House debates

Tuesday, 31 May 2011

Matters of Public Importance

Carbon Pricing

4:04 pm

Photo of Mark DreyfusMark Dreyfus (Isaacs, Australian Labor Party, Cabinet Secretary) Share this | Hansard source

Thank you, Mr Deputy Speaker. The independent committee would make recommendations to government and parliament concerning the implementation of targets under emissions trading. It would be up to the government and the parliament to respond to these recommendations.

Despite Professor Garnaut making this crystal clear in black and white in his report, the coalition has wilfully misrepresented what he has proposed. We have heard it again just now from the member for Flinders. The member for Flinders seems to be suggesting that the entire carbon tax, including the carbon price, and carbon pollution reduction targets would be outsourced to unelected officials—indeed, he has just used that phrase, referring to unelected officials setting tax rates. That is a wilful misreading of this parliament and it is not what Professor Garnaut said today in his speech, it is not what he said in his report and it is not what he said in the summary of his report. I read to the House what Professor Garnaut says:

… some of the governance functions related to the scheme, are by their nature, the prerogative of Government. These include decisions about establishing the scheme, setting the medium and long-term emissions reduction targets, deciding which sectors should be covered by the scheme; the broad principles for providing transitional assistance to emissions intensive, trade exposed industries, and the principles governing the point at which the scheme should switch from a fixed to a floating price.

It is very clear, Professor Garnaut goes on to say, that the ultimate decision on recommendations put forward by the independent committee that he is proposing lies with the parliament. That is what he says:

Should the Government wish to take an approach that differs from the Independent Committee's recommendations, it would be required by legislation to present to Parliament the reasons for its alternative decision.

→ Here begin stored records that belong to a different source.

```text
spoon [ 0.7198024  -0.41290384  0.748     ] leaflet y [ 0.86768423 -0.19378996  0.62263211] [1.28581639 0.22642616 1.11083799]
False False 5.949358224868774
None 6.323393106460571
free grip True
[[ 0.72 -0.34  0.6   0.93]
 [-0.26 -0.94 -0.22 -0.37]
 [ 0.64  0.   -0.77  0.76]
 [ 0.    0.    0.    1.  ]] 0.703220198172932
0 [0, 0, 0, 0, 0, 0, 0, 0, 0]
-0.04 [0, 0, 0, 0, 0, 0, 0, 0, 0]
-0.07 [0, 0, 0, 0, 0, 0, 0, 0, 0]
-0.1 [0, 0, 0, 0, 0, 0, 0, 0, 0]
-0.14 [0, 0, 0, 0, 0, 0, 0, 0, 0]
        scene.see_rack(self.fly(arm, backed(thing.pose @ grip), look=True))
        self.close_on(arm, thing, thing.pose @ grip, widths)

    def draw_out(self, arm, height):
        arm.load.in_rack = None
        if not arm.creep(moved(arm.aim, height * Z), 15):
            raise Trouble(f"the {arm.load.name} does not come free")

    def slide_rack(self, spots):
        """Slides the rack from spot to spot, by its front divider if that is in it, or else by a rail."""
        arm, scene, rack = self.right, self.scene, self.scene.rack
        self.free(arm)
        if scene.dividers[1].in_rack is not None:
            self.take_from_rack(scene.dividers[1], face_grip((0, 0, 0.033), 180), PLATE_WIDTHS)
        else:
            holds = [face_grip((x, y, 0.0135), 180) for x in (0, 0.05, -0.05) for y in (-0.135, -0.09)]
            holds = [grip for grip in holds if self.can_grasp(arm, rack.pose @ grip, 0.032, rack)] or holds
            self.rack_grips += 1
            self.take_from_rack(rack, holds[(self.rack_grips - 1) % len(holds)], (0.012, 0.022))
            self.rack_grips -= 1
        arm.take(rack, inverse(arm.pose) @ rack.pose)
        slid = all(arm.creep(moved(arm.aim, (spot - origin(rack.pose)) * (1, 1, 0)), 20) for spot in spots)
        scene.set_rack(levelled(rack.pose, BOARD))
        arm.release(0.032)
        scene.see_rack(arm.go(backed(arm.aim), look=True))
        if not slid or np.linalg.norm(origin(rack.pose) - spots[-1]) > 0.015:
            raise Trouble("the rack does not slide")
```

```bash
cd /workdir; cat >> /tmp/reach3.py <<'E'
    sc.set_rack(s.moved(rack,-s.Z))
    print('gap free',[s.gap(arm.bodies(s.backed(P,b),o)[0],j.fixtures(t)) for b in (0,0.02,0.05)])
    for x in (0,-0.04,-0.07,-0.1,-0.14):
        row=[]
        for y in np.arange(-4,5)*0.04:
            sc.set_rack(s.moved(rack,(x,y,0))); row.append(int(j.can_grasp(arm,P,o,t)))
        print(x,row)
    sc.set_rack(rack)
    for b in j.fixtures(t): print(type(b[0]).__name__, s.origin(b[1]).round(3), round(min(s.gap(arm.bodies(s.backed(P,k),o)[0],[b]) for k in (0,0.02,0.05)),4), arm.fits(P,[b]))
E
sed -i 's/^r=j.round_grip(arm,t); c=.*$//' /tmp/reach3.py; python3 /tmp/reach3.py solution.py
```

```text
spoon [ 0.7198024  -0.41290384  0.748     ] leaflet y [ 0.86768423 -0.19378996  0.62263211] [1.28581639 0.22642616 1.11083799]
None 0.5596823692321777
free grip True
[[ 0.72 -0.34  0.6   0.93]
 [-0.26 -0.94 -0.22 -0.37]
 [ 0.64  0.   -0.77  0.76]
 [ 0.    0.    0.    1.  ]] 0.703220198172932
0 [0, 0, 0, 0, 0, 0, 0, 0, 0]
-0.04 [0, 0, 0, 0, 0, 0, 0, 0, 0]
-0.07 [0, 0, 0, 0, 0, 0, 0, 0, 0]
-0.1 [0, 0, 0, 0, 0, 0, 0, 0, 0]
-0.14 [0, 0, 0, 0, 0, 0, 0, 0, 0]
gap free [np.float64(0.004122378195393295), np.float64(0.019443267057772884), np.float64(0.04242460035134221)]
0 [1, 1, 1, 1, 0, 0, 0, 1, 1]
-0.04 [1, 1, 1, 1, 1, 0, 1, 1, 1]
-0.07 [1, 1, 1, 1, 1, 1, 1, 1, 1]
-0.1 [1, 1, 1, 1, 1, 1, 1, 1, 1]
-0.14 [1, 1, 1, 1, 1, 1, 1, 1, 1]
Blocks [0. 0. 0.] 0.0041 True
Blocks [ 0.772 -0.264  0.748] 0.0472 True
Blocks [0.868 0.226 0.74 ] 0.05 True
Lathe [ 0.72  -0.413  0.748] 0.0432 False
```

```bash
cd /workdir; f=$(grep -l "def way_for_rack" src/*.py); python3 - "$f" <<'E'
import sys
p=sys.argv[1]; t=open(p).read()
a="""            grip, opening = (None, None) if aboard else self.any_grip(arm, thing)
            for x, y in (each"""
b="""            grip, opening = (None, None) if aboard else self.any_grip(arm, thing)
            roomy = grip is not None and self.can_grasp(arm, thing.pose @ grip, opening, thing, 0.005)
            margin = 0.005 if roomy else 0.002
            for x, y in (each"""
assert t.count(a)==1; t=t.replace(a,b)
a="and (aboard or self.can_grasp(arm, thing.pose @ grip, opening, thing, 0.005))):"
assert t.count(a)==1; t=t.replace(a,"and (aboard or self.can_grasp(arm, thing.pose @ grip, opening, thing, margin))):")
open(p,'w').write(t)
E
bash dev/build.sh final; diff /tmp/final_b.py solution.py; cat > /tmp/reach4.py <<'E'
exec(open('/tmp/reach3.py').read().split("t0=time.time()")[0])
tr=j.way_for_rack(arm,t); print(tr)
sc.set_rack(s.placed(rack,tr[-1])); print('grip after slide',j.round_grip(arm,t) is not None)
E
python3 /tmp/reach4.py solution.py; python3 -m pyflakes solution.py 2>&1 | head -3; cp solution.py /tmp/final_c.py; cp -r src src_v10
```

This approach is similar to the arrangements for setting carbon budgets or national emissions reduction targets in the United Kingdom. That is right: this is the approach that is followed by the Conservative led government in the United Kingdom, and that is why those opposite are so keen to misrepresent the proposal from Professor Garnaut. By the way, this is the same United Kingdom government, now led by the Conservative Party, which is continuing with the emissions trading scheme that has been established in the United Kingdom since 2002. It is the same Conservative led government which just two weeks ago adopted the most ambitious emissions reduction targets of any developed country. To make it clear what those are, it is a pledge, under the annual carbon budget adopted by the United Kingdom government, to cut emissions from 1990 levels by 50 per cent by 2027. It ought to be an embarrassment to those opposite that a Conservative led United Kingdom government, in a bipartisan fashion, has simply continued with the emissions reduction policies of the former Labour government. It has continued with the scheme. It has indeed adopted more ambitious targets. The suggestion which was made to us yesterday in this House that the United Kingdom government has said that there is going to be a review in 2014 is simply appropriate, cautious government. It is the appropriate, cautious government that would be brought by our government to bear on any emissions trading arrangements that we introduce, because the national interest must come first. That is why we are introducing an emissions trading scheme after a fixed price period, that is why we are moving to a carbon price, because it is in the national interest that we do so. The review update from Professor Garnaut could not have been clearer. This is the report that Professor Garnaut released today. Making it clear, he said that climate change is real, it is caused by human activity and it poses a serious risk to the prosperity and quality of life for all Australians. He said:

Since 2008, advances in climate change science have … broadly confirmed that the earth is warming, that human activity is the cause of it and that the changes in the physical world are likely, if anything, to be more harmful than the earlier science had suggested.

It is a view that is based on the advice of expert climate scientists. It is consistent with the advice that the government has received from sources like the CSIRO, the Bureau of Meteorology, the Climate Commission and the Australian Academy of Science. Of course, just last week the Climate Commission released its report, entitled the The critical decade. Any serious government—indeed any serious political party—has a clear responsibility to act in the national interest and, consequently, cannot ignore advice of that kind. Only an opposition which is more concerned with its own political self-interest than the national interest would choose to ignore such advice.

I will say again, as was said several times in answers in question time, that Professor Garnaut could not have made it clearer that the appropriate response to the challenge of climate change is a market based mechanism. It is the introduction of a carbon price and it is not the so-called direct action policy that those opposite seem to favour. This is what Professor Garnaut said in his speech today about direct action: 'Direct action, or reducing carbon emissions, is likely to be immensely more expensive than a market approach.' That is consistent with the views of all mainstream economists.